First bred long ago in a remote mountain village in Niigata Prefecture, nishikigoi ornamental carp now have admirers around the world.
Nishikigoi are large ornamental carp (koi) of Japanese origin now found in ponds around the world, where they are admired for their beautiful colors, unique patterns and approachability. The fish were first bred around 200 years ago in a mountainous area then called Nijyumurago near present-day Ojiya City in Niigata Prefecture. The name “nishikigoi” came into use as the bright colored patterns of the fish are evocative of nishiki, or brocade, a high-quality woven fabric. The fish are also known colloquially as “swimming jewels.”
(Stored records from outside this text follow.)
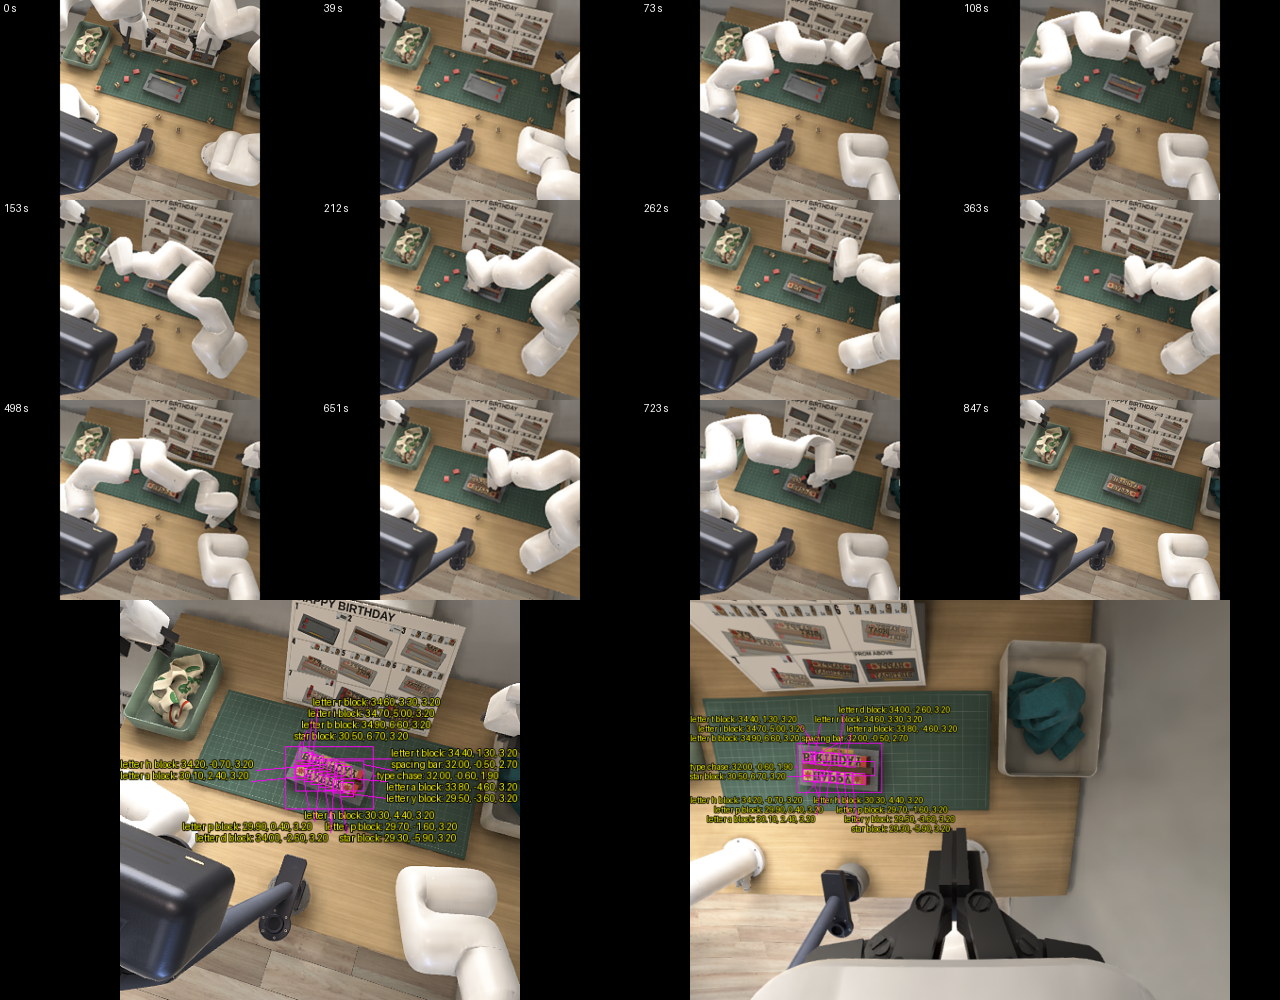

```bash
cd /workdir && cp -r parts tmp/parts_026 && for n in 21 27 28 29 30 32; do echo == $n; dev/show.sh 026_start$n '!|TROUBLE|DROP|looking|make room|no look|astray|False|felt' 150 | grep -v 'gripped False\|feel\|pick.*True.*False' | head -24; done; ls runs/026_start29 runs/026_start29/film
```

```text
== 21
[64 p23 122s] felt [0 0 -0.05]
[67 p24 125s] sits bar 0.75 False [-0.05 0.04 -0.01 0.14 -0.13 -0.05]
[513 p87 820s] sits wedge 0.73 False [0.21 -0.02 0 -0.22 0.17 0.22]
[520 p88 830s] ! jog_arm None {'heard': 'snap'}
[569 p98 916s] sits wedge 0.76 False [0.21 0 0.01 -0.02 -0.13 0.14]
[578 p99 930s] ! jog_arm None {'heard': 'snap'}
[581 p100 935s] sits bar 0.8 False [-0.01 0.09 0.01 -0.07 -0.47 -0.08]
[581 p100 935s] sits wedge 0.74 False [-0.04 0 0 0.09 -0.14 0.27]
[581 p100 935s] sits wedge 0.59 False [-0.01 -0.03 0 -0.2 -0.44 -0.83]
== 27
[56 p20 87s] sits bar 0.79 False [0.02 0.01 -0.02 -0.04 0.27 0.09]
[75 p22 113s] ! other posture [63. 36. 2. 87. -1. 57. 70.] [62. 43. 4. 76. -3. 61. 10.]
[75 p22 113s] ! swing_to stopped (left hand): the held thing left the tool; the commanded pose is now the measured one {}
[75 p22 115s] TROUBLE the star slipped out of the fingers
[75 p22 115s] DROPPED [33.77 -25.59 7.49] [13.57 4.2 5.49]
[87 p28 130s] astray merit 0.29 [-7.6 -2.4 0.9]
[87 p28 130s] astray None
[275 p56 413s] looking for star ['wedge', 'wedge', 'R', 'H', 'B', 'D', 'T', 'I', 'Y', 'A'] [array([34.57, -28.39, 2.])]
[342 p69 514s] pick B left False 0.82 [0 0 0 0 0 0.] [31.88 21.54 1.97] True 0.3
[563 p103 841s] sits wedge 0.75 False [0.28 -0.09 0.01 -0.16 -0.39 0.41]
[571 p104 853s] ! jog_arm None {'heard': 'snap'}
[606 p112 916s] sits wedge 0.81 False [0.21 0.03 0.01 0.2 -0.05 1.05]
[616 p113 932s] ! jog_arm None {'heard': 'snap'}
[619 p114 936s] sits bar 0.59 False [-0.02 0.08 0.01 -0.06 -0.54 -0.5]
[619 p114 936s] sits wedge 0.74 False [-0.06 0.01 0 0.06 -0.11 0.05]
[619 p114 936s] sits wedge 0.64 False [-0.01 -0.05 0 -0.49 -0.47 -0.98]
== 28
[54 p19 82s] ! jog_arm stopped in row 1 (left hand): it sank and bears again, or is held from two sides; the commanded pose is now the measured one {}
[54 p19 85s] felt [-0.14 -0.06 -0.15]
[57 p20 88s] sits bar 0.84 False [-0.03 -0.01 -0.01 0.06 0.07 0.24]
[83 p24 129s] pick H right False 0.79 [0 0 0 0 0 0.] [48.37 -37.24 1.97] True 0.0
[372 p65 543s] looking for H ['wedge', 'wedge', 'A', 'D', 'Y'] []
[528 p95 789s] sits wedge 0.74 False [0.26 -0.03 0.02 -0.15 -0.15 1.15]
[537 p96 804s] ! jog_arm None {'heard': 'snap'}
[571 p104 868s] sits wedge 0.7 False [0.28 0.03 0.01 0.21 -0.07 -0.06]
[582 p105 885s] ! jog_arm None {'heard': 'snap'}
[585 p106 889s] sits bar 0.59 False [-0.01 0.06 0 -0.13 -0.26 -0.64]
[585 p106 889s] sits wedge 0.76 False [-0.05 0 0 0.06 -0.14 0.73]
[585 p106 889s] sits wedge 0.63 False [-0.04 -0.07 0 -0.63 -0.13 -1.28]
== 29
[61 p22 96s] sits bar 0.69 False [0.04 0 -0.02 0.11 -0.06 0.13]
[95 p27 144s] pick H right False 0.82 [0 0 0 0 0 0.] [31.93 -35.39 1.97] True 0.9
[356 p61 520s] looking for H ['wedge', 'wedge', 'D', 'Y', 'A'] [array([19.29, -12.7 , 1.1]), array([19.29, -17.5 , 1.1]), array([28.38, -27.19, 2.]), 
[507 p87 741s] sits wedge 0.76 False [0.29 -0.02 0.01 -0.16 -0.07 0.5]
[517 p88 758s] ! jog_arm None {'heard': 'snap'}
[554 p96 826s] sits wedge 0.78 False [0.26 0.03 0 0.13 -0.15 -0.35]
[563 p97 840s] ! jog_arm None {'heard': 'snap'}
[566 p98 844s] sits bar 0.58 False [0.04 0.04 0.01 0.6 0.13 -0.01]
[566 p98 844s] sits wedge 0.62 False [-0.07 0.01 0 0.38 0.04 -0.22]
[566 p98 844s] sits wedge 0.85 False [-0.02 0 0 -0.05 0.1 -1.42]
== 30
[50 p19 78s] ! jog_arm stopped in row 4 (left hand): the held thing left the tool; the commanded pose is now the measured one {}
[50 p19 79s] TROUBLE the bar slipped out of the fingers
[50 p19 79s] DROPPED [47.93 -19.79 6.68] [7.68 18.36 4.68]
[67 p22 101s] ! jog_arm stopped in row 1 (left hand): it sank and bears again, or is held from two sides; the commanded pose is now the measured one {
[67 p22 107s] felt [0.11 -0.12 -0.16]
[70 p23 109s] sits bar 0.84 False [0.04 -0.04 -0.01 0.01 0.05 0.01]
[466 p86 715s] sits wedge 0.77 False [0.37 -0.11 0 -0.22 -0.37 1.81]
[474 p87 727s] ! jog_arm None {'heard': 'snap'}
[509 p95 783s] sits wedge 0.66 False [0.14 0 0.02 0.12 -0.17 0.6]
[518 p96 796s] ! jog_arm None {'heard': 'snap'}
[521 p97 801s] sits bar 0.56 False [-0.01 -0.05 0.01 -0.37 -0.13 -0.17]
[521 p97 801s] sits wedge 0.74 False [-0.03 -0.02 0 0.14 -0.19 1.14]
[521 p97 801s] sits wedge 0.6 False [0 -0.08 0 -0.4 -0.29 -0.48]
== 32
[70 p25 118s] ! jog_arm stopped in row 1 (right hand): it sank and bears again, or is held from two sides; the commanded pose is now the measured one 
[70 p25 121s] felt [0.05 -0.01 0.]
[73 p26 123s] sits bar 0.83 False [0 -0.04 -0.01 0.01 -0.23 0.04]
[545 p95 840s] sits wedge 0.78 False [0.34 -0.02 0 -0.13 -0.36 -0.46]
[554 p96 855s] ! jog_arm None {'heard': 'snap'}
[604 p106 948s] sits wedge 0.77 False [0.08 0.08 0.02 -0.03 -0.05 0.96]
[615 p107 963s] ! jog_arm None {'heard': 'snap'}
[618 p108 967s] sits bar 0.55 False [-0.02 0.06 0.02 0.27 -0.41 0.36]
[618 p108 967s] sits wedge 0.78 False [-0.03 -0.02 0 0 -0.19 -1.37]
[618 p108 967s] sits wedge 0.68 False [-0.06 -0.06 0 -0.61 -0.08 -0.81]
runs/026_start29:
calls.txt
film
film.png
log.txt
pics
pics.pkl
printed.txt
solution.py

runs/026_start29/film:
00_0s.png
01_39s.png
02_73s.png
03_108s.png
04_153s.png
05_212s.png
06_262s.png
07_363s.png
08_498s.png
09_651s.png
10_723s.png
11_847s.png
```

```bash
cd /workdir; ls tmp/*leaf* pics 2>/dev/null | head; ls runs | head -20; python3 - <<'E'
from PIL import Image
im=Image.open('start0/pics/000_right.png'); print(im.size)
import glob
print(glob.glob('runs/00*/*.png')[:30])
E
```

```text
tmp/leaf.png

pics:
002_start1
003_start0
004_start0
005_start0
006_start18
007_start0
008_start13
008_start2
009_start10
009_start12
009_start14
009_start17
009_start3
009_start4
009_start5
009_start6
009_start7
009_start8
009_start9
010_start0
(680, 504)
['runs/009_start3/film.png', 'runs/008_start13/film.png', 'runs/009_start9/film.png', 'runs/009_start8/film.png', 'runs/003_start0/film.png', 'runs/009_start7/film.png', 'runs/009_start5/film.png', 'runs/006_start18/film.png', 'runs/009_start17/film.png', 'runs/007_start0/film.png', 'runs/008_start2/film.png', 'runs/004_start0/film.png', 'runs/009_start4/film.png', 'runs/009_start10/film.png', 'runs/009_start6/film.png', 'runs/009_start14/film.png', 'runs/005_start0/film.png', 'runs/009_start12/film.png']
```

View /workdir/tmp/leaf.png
The Nishikigoi no Sato (Nishikigoi Village) tourist facility in Ojiya City, the birthplace of nishikigoi, features a Japanese-style garden with four ponds where approximately 340 nishikigoi carp in twenty species are bred. People can enjoy watching the nishikigoi swim gracefully in front of them all year round.
“Located in a steep mountainous area with a lot of snow in winter, the people in Nijyumurago had difficulty securing food in the winter,” says Hirasawa Katsuyoshi, the manager of Nishikigoi Village. “They therefore bred edible carp to be a precious source of protein. The hamlet was often snowed in, and the villagers had nothing that could really be called entertainment. It is understood that they consequently became intrigued by the slight differences in the colors and patterns of the carp they were raising, and started to engage in selective breeding in their own original way.”
The people of Nijyumurago had been growing rice from water supplied by the mountains in terraced paddies carved into the steep landscape. However, the snowmelt draining into the paddies was so cold that rice did not grow properly. So they created ponds, called tanaike, to retain water in the uppermost terrace, which was then supplied to the rice paddies after it had been warmed by the sun. This combination of rice field terraces and tanaike is a rare landscape feature in the world, and a beautiful one.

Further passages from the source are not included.